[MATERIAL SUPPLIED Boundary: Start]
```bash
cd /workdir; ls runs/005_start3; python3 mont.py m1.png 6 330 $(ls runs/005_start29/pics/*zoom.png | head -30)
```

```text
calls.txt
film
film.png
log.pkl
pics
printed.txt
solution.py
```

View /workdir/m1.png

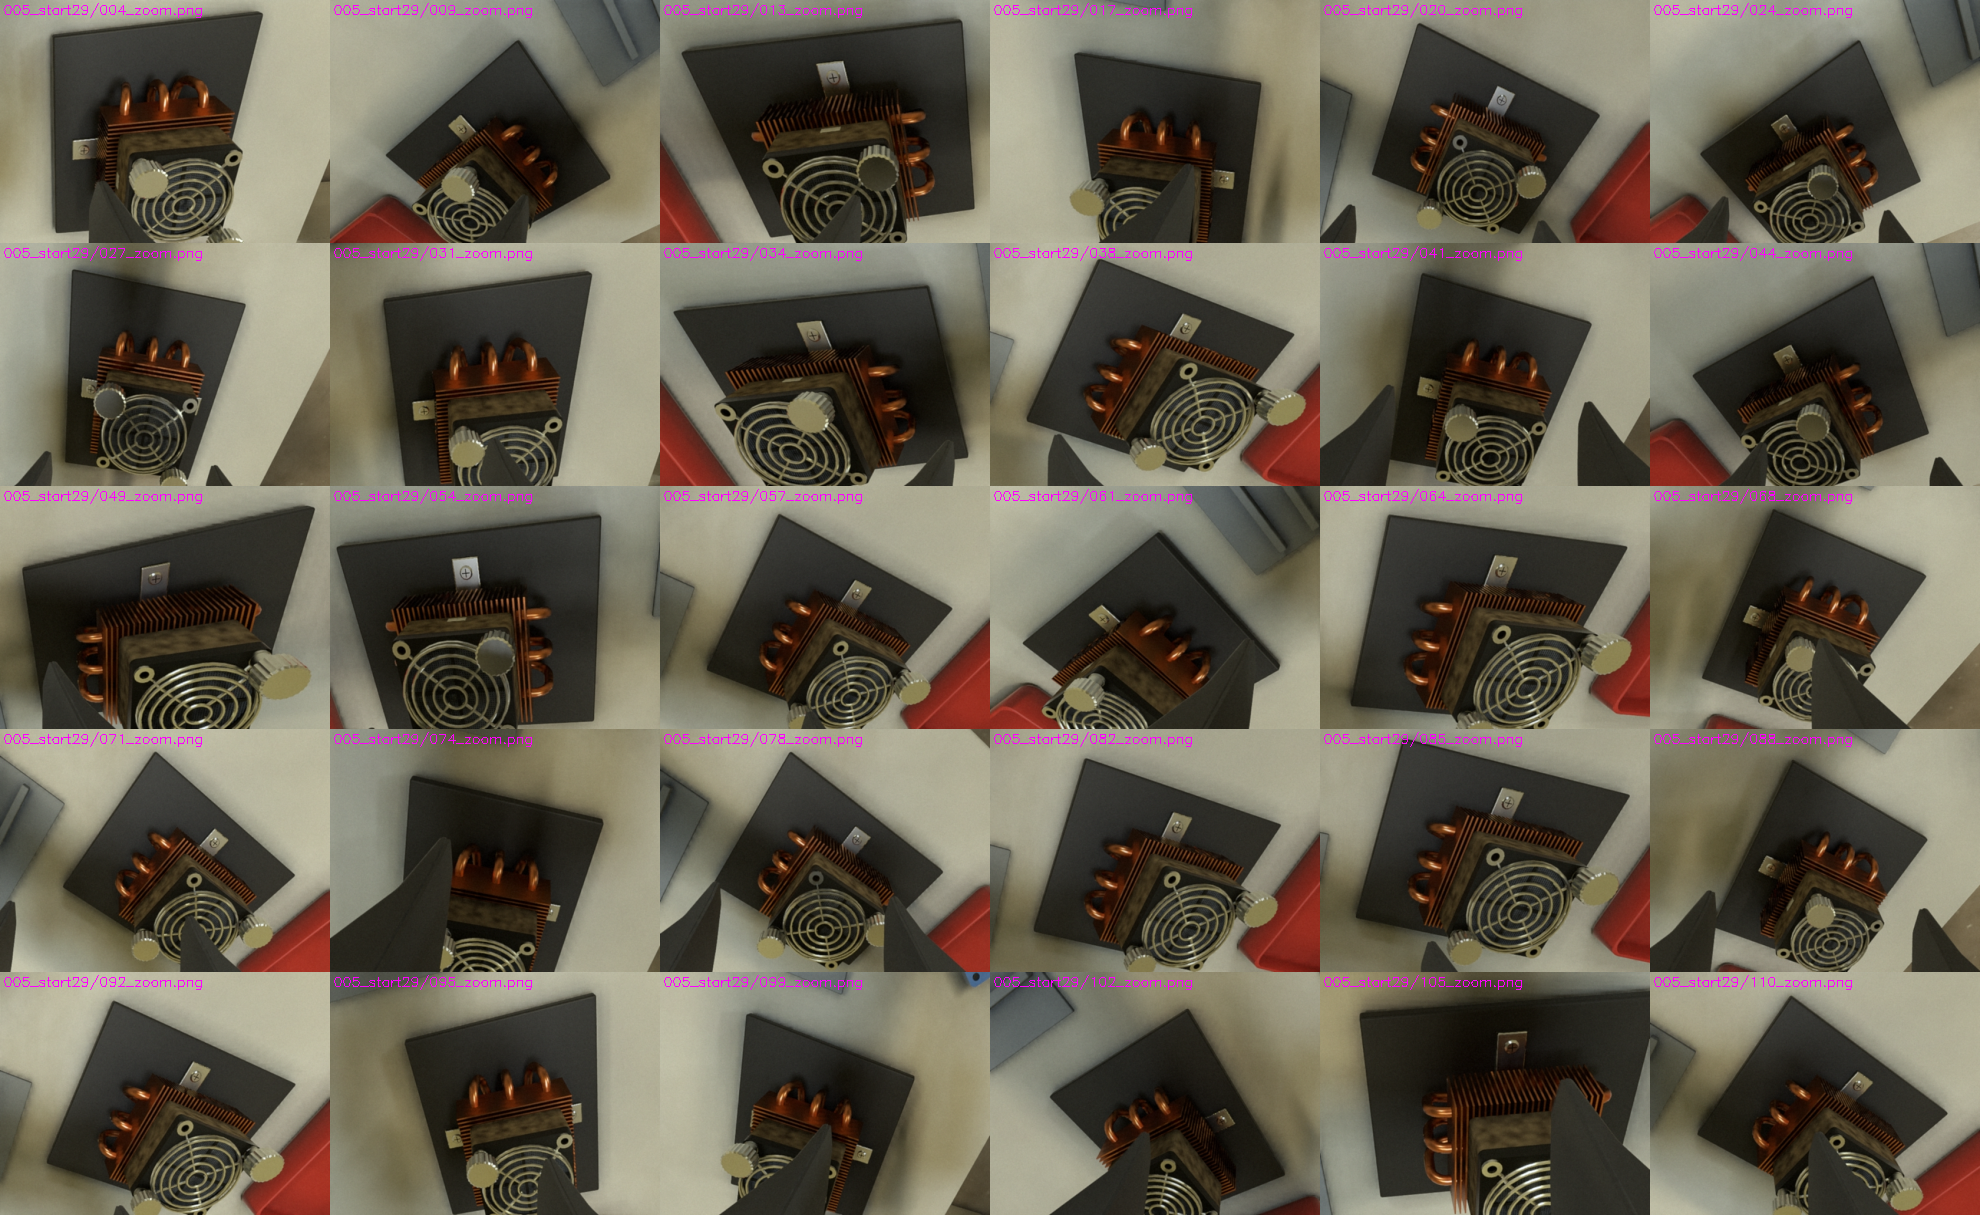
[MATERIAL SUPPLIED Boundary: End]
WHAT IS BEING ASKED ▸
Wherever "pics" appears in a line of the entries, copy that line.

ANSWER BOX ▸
cd /workdir; ls runs/005_start3; python3 mont.py m1.png 6 330 $(ls runs/005_start29/pics/*zoom.png | head -30)
pics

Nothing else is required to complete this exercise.